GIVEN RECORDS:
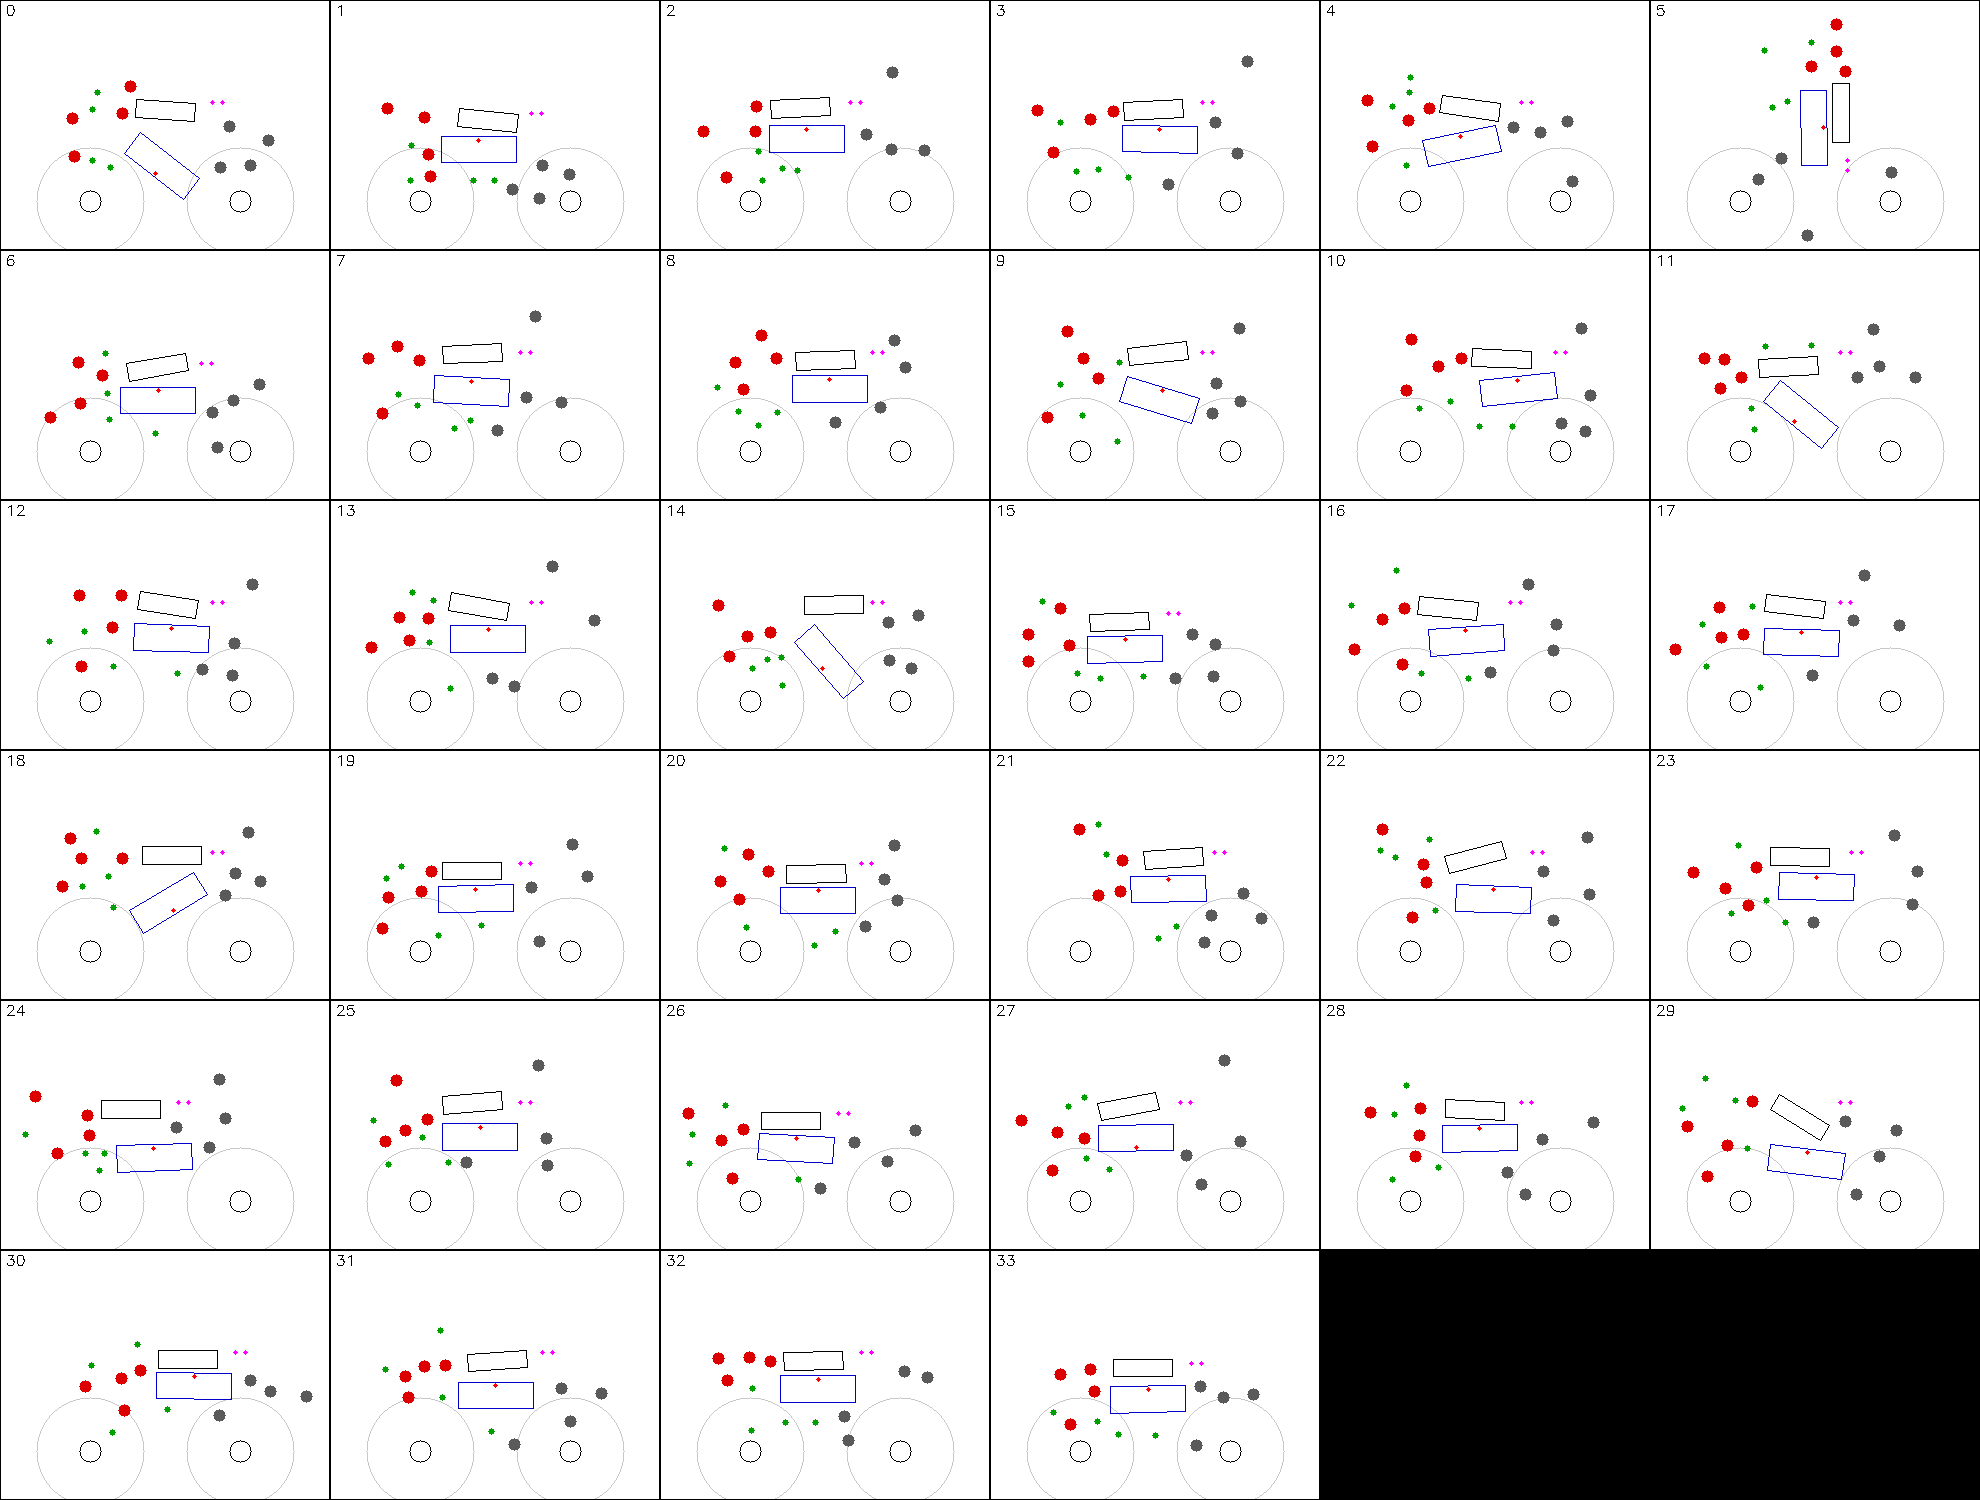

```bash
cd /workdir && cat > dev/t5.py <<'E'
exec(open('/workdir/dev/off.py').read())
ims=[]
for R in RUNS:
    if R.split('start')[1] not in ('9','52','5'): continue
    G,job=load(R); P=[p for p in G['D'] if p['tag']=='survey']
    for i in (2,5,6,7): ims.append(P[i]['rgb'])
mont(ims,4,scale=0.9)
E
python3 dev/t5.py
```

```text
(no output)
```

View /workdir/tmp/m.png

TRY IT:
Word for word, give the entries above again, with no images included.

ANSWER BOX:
```bash
cd /workdir && cat > dev/t5.py <<'E'
exec(open('/workdir/dev/off.py').read())
ims=[]
for R in RUNS:
    if R.split('start')[1] not in ('9','52','5'): continue
    G,job=load(R); P=[p for p in G['D'] if p['tag']=='survey']
    for i in (2,5,6,7): ims.append(P[i]['rgb'])
mont(ims,4,scale=0.9)
E
python3 dev/t5.py
```

```text
(no output)
```

View /workdir/tmp/m.png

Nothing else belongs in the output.